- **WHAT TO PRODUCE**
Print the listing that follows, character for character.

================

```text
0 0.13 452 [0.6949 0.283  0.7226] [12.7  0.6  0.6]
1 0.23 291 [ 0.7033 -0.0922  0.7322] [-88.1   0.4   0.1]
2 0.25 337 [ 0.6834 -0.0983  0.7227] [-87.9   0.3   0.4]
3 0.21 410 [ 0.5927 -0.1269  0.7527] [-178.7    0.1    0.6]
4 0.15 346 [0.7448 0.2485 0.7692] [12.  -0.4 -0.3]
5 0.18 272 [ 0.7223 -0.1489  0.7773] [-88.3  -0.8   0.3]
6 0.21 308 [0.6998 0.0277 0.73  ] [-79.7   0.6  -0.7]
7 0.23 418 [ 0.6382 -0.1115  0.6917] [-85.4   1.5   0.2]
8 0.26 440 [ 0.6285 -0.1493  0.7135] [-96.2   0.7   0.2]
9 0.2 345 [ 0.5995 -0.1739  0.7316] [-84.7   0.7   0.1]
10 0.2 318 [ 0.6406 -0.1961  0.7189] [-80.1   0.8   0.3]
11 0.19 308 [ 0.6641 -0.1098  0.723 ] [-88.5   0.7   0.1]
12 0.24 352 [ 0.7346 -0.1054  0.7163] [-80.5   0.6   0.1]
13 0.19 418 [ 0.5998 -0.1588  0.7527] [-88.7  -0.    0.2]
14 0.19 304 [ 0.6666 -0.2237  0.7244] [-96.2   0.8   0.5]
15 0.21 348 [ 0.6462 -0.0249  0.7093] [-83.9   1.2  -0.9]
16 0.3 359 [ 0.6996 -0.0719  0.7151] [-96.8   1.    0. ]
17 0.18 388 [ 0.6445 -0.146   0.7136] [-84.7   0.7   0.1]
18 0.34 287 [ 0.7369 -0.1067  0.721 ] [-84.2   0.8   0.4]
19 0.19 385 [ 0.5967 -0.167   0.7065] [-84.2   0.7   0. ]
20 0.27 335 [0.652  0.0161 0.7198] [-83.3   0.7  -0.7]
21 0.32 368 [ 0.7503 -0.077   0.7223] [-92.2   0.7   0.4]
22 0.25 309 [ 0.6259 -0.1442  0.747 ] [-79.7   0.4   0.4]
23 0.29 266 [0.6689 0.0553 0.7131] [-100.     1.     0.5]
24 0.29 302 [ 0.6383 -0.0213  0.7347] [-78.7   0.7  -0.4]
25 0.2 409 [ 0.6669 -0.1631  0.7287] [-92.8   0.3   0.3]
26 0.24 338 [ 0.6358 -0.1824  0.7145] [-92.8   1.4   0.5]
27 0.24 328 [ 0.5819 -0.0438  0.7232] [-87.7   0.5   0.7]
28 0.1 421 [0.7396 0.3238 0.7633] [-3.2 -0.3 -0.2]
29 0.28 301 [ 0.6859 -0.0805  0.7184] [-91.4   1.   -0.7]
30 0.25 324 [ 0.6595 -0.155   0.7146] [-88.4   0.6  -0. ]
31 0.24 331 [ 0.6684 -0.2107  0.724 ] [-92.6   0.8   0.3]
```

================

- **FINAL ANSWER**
```text
0 0.13 452 [0.6949 0.283  0.7226] [12.7  0.6  0.6]
1 0.23 291 [ 0.7033 -0.0922  0.7322] [-88.1   0.4   0.1]
2 0.25 337 [ 0.6834 -0.0983  0.7227] [-87.9   0.3   0.4]
3 0.21 410 [ 0.5927 -0.1269  0.7527] [-178.7    0.1    0.6]
4 0.15 346 [0.7448 0.2485 0.7692] [12.  -0.4 -0.3]
5 0.18 272 [ 0.7223 -0.1489  0.7773] [-88.3  -0.8   0.3]
6 0.21 308 [0.6998 0.0277 0.73  ] [-79.7   0.6  -0.7]
7 0.23 418 [ 0.6382 -0.1115  0.6917] [-85.4   1.5   0.2]
8 0.26 440 [ 0.6285 -0.1493  0.7135] [-96.2   0.7   0.2]
9 0.2 345 [ 0.5995 -0.1739  0.7316] [-84.7   0.7   0.1]
10 0.2 318 [ 0.6406 -0.1961  0.7189] [-80.1   0.8   0.3]
11 0.19 308 [ 0.6641 -0.1098  0.723 ] [-88.5   0.7   0.1]
12 0.24 352 [ 0.7346 -0.1054  0.7163] [-80.5   0.6   0.1]
13 0.19 418 [ 0.5998 -0.1588  0.7527] [-88.7  -0.    0.2]
14 0.19 304 [ 0.6666 -0.2237  0.7244] [-96.2   0.8   0.5]
15 0.21 348 [ 0.6462 -0.0249  0.7093] [-83.9   1.2  -0.9]
16 0.3 359 [ 0.6996 -0.0719  0.7151] [-96.8   1.    0. ]
17 0.18 388 [ 0.6445 -0.146   0.7136] [-84.7   0.7   0.1]
18 0.34 287 [ 0.7369 -0.1067  0.721 ] [-84.2   0.8   0.4]
19 0.19 385 [ 0.5967 -0.167   0.7065] [-84.2   0.7   0. ]
20 0.27 335 [0.652  0.0161 0.7198] [-83.3   0.7  -0.7]
21 0.32 368 [ 0.7503 -0.077   0.7223] [-92.2   0.7   0.4]
22 0.25 309 [ 0.6259 -0.1442  0.747 ] [-79.7   0.4   0.4]
23 0.29 266 [0.6689 0.0553 0.7131] [-100.     1.     0.5]
24 0.29 302 [ 0.6383 -0.0213  0.7347] [-78.7   0.7  -0.4]
25 0.2 409 [ 0.6669 -0.1631  0.7287] [-92.8   0.3   0.3]
26 0.24 338 [ 0.6358 -0.1824  0.7145] [-92.8   1.4   0.5]
27 0.24 328 [ 0.5819 -0.0438  0.7232] [-87.7   0.5   0.7]
28 0.1 421 [0.7396 0.3238 0.7633] [-3.2 -0.3 -0.2]
29 0.28 301 [ 0.6859 -0.0805  0.7184] [-91.4   1.   -0.7]
30 0.25 324 [ 0.6595 -0.155   0.7146] [-88.4   0.6  -0. ]
31 0.24 331 [ 0.6684 -0.2107  0.724 ] [-92.6   0.8   0.3]
```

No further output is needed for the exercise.